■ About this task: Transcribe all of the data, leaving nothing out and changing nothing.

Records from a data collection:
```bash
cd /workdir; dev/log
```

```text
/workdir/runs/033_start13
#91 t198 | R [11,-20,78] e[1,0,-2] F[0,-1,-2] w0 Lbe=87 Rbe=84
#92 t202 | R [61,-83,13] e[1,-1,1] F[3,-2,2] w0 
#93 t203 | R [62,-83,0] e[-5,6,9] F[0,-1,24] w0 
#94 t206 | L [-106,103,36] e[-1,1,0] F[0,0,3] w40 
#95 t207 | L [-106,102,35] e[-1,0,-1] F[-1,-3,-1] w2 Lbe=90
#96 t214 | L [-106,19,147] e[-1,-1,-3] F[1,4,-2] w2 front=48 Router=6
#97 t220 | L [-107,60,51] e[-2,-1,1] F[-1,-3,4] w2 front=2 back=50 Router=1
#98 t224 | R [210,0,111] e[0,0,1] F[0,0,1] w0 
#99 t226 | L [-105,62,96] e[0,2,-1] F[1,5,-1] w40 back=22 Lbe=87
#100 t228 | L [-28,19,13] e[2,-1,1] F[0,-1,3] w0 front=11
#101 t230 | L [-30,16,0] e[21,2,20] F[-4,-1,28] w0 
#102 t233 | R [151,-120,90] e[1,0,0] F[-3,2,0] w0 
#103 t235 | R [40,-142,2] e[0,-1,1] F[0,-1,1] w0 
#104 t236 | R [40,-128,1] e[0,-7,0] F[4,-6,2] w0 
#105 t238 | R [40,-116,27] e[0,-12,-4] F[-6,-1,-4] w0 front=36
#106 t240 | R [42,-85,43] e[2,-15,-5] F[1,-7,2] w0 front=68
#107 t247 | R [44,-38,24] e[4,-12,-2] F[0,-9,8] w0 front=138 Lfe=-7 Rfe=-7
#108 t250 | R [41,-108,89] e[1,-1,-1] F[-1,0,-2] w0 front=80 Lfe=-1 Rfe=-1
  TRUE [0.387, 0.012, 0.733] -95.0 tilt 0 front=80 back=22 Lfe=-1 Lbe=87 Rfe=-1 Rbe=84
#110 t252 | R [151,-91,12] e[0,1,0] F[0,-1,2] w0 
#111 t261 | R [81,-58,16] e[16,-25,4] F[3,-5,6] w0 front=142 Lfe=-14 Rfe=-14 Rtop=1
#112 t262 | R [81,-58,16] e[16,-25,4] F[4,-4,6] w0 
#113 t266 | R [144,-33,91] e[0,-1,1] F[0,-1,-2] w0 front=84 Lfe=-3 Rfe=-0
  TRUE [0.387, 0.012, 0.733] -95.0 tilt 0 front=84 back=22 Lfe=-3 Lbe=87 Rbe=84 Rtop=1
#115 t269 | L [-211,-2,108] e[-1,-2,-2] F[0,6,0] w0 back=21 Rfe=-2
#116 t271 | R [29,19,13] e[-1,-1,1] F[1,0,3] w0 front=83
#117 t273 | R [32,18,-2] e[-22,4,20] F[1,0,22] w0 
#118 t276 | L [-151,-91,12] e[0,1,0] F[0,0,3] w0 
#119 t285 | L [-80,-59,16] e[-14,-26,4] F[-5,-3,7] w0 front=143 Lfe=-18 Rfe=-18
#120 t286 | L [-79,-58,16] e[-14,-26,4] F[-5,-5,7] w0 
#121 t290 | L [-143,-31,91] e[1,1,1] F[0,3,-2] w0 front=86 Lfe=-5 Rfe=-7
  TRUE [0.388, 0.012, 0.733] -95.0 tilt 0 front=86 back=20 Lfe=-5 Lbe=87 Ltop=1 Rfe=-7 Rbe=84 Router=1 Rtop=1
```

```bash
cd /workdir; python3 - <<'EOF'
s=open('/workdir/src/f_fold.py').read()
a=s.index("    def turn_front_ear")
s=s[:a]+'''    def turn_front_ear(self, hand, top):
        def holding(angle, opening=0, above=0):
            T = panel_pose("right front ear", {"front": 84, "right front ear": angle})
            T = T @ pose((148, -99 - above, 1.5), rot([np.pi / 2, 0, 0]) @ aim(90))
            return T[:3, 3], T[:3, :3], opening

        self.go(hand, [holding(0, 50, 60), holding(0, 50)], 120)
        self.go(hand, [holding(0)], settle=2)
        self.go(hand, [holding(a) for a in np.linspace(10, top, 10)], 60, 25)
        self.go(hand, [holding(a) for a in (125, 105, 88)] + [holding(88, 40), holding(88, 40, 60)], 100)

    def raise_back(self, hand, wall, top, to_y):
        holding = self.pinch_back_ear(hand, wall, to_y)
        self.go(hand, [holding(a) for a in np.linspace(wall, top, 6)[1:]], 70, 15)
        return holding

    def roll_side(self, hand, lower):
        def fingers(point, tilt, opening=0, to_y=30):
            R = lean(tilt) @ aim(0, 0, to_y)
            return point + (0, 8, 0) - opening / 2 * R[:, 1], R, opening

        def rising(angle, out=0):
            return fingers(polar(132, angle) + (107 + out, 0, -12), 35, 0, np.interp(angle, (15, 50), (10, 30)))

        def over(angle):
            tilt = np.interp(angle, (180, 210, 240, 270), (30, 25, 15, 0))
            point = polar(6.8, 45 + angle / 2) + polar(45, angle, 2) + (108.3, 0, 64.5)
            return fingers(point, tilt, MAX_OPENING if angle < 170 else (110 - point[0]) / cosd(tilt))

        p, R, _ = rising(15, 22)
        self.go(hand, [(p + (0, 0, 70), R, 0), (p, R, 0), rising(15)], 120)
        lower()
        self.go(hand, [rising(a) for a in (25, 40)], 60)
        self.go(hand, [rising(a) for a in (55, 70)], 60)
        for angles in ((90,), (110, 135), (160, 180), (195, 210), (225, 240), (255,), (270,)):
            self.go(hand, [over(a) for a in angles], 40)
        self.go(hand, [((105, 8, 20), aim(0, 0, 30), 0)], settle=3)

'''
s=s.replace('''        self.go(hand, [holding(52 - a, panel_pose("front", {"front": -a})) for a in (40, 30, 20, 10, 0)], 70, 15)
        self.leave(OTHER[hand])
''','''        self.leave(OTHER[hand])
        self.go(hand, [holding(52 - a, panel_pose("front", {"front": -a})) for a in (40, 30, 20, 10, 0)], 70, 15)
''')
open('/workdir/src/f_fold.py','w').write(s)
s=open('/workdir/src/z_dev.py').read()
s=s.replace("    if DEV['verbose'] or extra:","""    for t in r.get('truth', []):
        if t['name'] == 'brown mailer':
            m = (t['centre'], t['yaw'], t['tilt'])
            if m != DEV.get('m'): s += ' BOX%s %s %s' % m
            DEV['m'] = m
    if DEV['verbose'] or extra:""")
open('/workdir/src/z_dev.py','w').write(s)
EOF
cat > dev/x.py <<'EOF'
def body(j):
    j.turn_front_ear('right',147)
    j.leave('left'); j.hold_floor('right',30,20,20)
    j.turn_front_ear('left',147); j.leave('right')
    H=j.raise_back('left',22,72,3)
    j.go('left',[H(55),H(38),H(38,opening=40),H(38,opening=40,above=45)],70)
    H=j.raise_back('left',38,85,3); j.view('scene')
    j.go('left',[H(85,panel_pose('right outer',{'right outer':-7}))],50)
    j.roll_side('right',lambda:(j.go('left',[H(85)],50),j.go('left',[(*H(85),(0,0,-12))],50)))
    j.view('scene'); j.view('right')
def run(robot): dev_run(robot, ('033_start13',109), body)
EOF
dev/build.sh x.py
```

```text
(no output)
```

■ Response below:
```bash
cd /workdir; dev/log
```

```text
/workdir/runs/033_start13
#91 t198 | R [11,-20,78] e[1,0,-2] F[0,-1,-2] w0 Lbe=87 Rbe=84
#92 t202 | R [61,-83,13] e[1,-1,1] F[3,-2,2] w0 
#93 t203 | R [62,-83,0] e[-5,6,9] F[0,-1,24] w0 
#94 t206 | L [-106,103,36] e[-1,1,0] F[0,0,3] w40 
#95 t207 | L [-106,102,35] e[-1,0,-1] F[-1,-3,-1] w2 Lbe=90
#96 t214 | L [-106,19,147] e[-1,-1,-3] F[1,4,-2] w2 front=48 Router=6
#97 t220 | L [-107,60,51] e[-2,-1,1] F[-1,-3,4] w2 front=2 back=50 Router=1
#98 t224 | R [210,0,111] e[0,0,1] F[0,0,1] w0 
#99 t226 | L [-105,62,96] e[0,2,-1] F[1,5,-1] w40 back=22 Lbe=87
#100 t228 | L [-28,19,13] e[2,-1,1] F[0,-1,3] w0 front=11
#101 t230 | L [-30,16,0] e[21,2,20] F[-4,-1,28] w0 
#102 t233 | R [151,-120,90] e[1,0,0] F[-3,2,0] w0 
#103 t235 | R [40,-142,2] e[0,-1,1] F[0,-1,1] w0 
#104 t236 | R [40,-128,1] e[0,-7,0] F[4,-6,2] w0 
#105 t238 | R [40,-116,27] e[0,-12,-4] F[-6,-1,-4] w0 front=36
#106 t240 | R [42,-85,43] e[2,-15,-5] F[1,-7,2] w0 front=68
#107 t247 | R [44,-38,24] e[4,-12,-2] F[0,-9,8] w0 front=138 Lfe=-7 Rfe=-7
#108 t250 | R [41,-108,89] e[1,-1,-1] F[-1,0,-2] w0 front=80 Lfe=-1 Rfe=-1
  TRUE [0.387, 0.012, 0.733] -95.0 tilt 0 front=80 back=22 Lfe=-1 Lbe=87 Rfe=-1 Rbe=84
#110 t252 | R [151,-91,12] e[0,1,0] F[0,-1,2] w0 
#111 t261 | R [81,-58,16] e[16,-25,4] F[3,-5,6] w0 front=142 Lfe=-14 Rfe=-14 Rtop=1
#112 t262 | R [81,-58,16] e[16,-25,4] F[4,-4,6] w0 
#113 t266 | R [144,-33,91] e[0,-1,1] F[0,-1,-2] w0 front=84 Lfe=-3 Rfe=-0
  TRUE [0.387, 0.012, 0.733] -95.0 tilt 0 front=84 back=22 Lfe=-3 Lbe=87 Rbe=84 Rtop=1
#115 t269 | L [-211,-2,108] e[-1,-2,-2] F[0,6,0] w0 back=21 Rfe=-2
#116 t271 | R [29,19,13] e[-1,-1,1] F[1,0,3] w0 front=83
#117 t273 | R [32,18,-2] e[-22,4,20] F[1,0,22] w0 
#118 t276 | L [-151,-91,12] e[0,1,0] F[0,0,3] w0 
#119 t285 | L [-80,-59,16] e[-14,-26,4] F[-5,-3,7] w0 front=143 Lfe=-18 Rfe=-18
#120 t286 | L [-79,-58,16] e[-14,-26,4] F[-5,-5,7] w0 
#121 t290 | L [-143,-31,91] e[1,1,1] F[0,3,-2] w0 front=86 Lfe=-5 Rfe=-7
  TRUE [0.388, 0.012, 0.733] -95.0 tilt 0 front=86 back=20 Lfe=-5 Lbe=87 Ltop=1 Rfe=-7 Rbe=84 Router=1 Rtop=1
```

```bash
cd /workdir; python3 - <<'EOF'
s=open('/workdir/src/f_fold.py').read()
a=s.index("    def turn_front_ear")
s=s[:a]+'''    def turn_front_ear(self, hand, top):
        def holding(angle, opening=0, above=0):
            T = panel_pose("right front ear", {"front": 84, "right front ear": angle})
            T = T @ pose((148, -99 - above, 1.5), rot([np.pi / 2, 0, 0]) @ aim(90))
            return T[:3, 3], T[:3, :3], opening

        self.go(hand, [holding(0, 50, 60), holding(0, 50)], 120)
        self.go(hand, [holding(0)], settle=2)
        self.go(hand, [holding(a) for a in np.linspace(10, top, 10)], 60, 25)
        self.go(hand, [holding(a) for a in (125, 105, 88)] + [holding(88, 40), holding(88, 40, 60)], 100)

    def raise_back(self, hand, wall, top, to_y):
        holding = self.pinch_back_ear(hand, wall, to_y)
        self.go(hand, [holding(a) for a in np.linspace(wall, top, 6)[1:]], 70, 15)
        return holding

    def roll_side(self, hand, lower):
        def fingers(point, tilt, opening=0, to_y=30):
            R = lean(tilt) @ aim(0, 0, to_y)
            return point + (0, 8, 0) - opening / 2 * R[:, 1], R, opening

        def rising(angle, out=0):
            return fingers(polar(132, angle) + (107 + out, 0, -12), 35, 0, np.interp(angle, (15, 50), (10, 30)))

        def over(angle):
            tilt = np.interp(angle, (180, 210, 240, 270), (30, 25, 15, 0))
            point = polar(6.8, 45 + angle / 2) + polar(45, angle, 2) + (108.3, 0, 64.5)
            return fingers(point, tilt, MAX_OPENING if angle < 170 else (110 - point[0]) / cosd(tilt))

        p, R, _ = rising(15, 22)
        self.go(hand, [(p + (0, 0, 70), R, 0), (p, R, 0), rising(15)], 120)
        lower()
        self.go(hand, [rising(a) for a in (25, 40)], 60)
        self.go(hand, [rising(a) for a in (55, 70)], 60)
        for angles in ((90,), (110, 135), (160, 180), (195, 210), (225, 240), (255,), (270,)):
            self.go(hand, [over(a) for a in angles], 40)
        self.go(hand, [((105, 8, 20), aim(0, 0, 30), 0)], settle=3)

'''
s=s.replace('''        self.go(hand, [holding(52 - a, panel_pose("front", {"front": -a})) for a in (40, 30, 20, 10, 0)], 70, 15)
        self.leave(OTHER[hand])
''','''        self.leave(OTHER[hand])
        self.go(hand, [holding(52 - a, panel_pose("front", {"front": -a})) for a in (40, 30, 20, 10, 0)], 70, 15)
''')
open('/workdir/src/f_fold.py','w').write(s)
s=open('/workdir/src/z_dev.py').read()
s=s.replace("    if DEV['verbose'] or extra:","""    for t in r.get('truth', []):
        if t['name'] == 'brown mailer':
            m = (t['centre'], t['yaw'], t['tilt'])
            if m != DEV.get('m'): s += ' BOX%s %s %s' % m
            DEV['m'] = m
    if DEV['verbose'] or extra:""")
open('/workdir/src/z_dev.py','w').write(s)
EOF
cat > dev/x.py <<'EOF'
def body(j):
    j.turn_front_ear('right',147)
    j.leave('left'); j.hold_floor('right',30,20,20)
    j.turn_front_ear('left',147); j.leave('right')
    H=j.raise_back('left',22,72,3)
    j.go('left',[H(55),H(38),H(38,opening=40),H(38,opening=40,above=45)],70)
    H=j.raise_back('left',38,85,3); j.view('scene')
    j.go('left',[H(85,panel_pose('right outer',{'right outer':-7}))],50)
    j.roll_side('right',lambda:(j.go('left',[H(85)],50),j.go('left',[(*H(85),(0,0,-12))],50)))
    j.view('scene'); j.view('right')
def run(robot): dev_run(robot, ('033_start13',109), body)
EOF
dev/build.sh x.py
```

```text
(no output)
```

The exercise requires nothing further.